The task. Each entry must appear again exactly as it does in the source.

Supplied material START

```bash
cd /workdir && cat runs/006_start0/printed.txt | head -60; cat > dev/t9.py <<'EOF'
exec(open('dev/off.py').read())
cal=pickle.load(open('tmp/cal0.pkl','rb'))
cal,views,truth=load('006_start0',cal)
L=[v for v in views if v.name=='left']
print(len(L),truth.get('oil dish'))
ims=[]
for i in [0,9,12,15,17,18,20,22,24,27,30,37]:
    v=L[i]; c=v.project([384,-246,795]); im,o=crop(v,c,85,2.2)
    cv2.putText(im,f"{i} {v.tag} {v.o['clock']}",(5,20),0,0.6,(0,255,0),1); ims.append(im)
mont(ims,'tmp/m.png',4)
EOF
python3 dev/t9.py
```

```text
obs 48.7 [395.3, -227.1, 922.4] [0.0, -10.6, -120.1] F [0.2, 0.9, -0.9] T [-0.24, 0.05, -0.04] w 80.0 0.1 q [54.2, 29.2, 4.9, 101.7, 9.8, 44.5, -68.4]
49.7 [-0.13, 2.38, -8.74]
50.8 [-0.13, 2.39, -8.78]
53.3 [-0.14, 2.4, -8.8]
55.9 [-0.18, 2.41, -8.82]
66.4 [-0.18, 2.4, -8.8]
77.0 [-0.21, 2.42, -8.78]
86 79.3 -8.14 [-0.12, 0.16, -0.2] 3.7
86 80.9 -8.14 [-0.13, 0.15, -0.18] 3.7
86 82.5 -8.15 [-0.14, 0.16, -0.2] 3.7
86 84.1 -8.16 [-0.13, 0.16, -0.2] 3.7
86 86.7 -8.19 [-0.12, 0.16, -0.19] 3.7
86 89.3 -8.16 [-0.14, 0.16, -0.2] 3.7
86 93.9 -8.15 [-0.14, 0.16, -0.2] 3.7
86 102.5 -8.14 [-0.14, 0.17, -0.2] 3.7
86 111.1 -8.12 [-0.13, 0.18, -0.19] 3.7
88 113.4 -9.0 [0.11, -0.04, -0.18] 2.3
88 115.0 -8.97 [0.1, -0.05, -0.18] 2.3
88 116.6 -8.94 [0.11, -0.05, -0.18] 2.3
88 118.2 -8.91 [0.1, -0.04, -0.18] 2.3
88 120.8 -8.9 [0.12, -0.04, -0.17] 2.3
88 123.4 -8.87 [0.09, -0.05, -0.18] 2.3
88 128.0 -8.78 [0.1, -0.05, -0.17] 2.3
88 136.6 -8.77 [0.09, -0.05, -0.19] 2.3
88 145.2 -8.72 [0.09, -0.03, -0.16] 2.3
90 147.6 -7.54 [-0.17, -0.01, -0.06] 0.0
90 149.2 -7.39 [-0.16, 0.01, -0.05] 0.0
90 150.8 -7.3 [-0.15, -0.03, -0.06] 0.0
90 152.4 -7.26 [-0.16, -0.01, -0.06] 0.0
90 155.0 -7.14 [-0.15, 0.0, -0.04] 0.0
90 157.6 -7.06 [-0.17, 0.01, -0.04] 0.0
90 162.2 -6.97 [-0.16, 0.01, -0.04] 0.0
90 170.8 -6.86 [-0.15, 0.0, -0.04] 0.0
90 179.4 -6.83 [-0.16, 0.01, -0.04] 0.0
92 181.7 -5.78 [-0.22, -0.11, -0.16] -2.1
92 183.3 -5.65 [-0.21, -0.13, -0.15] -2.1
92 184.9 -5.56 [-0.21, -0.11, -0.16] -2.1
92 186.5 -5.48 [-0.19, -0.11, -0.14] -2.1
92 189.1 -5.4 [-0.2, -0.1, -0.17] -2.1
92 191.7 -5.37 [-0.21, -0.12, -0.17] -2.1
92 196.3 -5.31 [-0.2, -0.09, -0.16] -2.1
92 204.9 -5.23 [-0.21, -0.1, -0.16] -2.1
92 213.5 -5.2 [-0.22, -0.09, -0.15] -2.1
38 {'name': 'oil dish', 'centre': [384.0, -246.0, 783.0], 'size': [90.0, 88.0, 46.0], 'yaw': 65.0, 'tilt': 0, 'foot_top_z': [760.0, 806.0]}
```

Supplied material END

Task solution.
```bash
cd /workdir && cat runs/006_start0/printed.txt | head -60; cat > dev/t9.py <<'EOF'
exec(open('dev/off.py').read())
cal=pickle.load(open('tmp/cal0.pkl','rb'))
cal,views,truth=load('006_start0',cal)
L=[v for v in views if v.name=='left']
print(len(L),truth.get('oil dish'))
ims=[]
for i in [0,9,12,15,17,18,20,22,24,27,30,37]:
    v=L[i]; c=v.project([384,-246,795]); im,o=crop(v,c,85,2.2)
    cv2.putText(im,f"{i} {v.tag} {v.o['clock']}",(5,20),0,0.6,(0,255,0),1); ims.append(im)
mont(ims,'tmp/m.png',4)
EOF
python3 dev/t9.py
```

```text
obs 48.7 [395.3, -227.1, 922.4] [0.0, -10.6, -120.1] F [0.2, 0.9, -0.9] T [-0.24, 0.05, -0.04] w 80.0 0.1 q [54.2, 29.2, 4.9, 101.7, 9.8, 44.5, -68.4]
49.7 [-0.13, 2.38, -8.74]
50.8 [-0.13, 2.39, -8.78]
53.3 [-0.14, 2.4, -8.8]
55.9 [-0.18, 2.41, -8.82]
66.4 [-0.18, 2.4, -8.8]
77.0 [-0.21, 2.42, -8.78]
86 79.3 -8.14 [-0.12, 0.16, -0.2] 3.7
86 80.9 -8.14 [-0.13, 0.15, -0.18] 3.7
86 82.5 -8.15 [-0.14, 0.16, -0.2] 3.7
86 84.1 -8.16 [-0.13, 0.16, -0.2] 3.7
86 86.7 -8.19 [-0.12, 0.16, -0.19] 3.7
86 89.3 -8.16 [-0.14, 0.16, -0.2] 3.7
86 93.9 -8.15 [-0.14, 0.16, -0.2] 3.7
86 102.5 -8.14 [-0.14, 0.17, -0.2] 3.7
86 111.1 -8.12 [-0.13, 0.18, -0.19] 3.7
88 113.4 -9.0 [0.11, -0.04, -0.18] 2.3
88 115.0 -8.97 [0.1, -0.05, -0.18] 2.3
88 116.6 -8.94 [0.11, -0.05, -0.18] 2.3
88 118.2 -8.91 [0.1, -0.04, -0.18] 2.3
88 120.8 -8.9 [0.12, -0.04, -0.17] 2.3
88 123.4 -8.87 [0.09, -0.05, -0.18] 2.3
88 128.0 -8.78 [0.1, -0.05, -0.17] 2.3
88 136.6 -8.77 [0.09, -0.05, -0.19] 2.3
88 145.2 -8.72 [0.09, -0.03, -0.16] 2.3
90 147.6 -7.54 [-0.17, -0.01, -0.06] 0.0
90 149.2 -7.39 [-0.16, 0.01, -0.05] 0.0
90 150.8 -7.3 [-0.15, -0.03, -0.06] 0.0
90 152.4 -7.26 [-0.16, -0.01, -0.06] 0.0
90 155.0 -7.14 [-0.15, 0.0, -0.04] 0.0
90 157.6 -7.06 [-0.17, 0.01, -0.04] 0.0
90 162.2 -6.97 [-0.16, 0.01, -0.04] 0.0
90 170.8 -6.86 [-0.15, 0.0, -0.04] 0.0
90 179.4 -6.83 [-0.16, 0.01, -0.04] 0.0
92 181.7 -5.78 [-0.22, -0.11, -0.16] -2.1
92 183.3 -5.65 [-0.21, -0.13, -0.15] -2.1
92 184.9 -5.56 [-0.21, -0.11, -0.16] -2.1
92 186.5 -5.48 [-0.19, -0.11, -0.14] -2.1
92 189.1 -5.4 [-0.2, -0.1, -0.17] -2.1
92 191.7 -5.37 [-0.21, -0.12, -0.17] -2.1
92 196.3 -5.31 [-0.2, -0.09, -0.16] -2.1
92 204.9 -5.23 [-0.21, -0.1, -0.16] -2.1
92 213.5 -5.2 [-0.22, -0.09, -0.15] -2.1
38 {'name': 'oil dish', 'centre': [384.0, -246.0, 783.0], 'size': [90.0, 88.0, 46.0], 'yaw': 65.0, 'tilt': 0, 'foot_top_z': [760.0, 806.0]}
```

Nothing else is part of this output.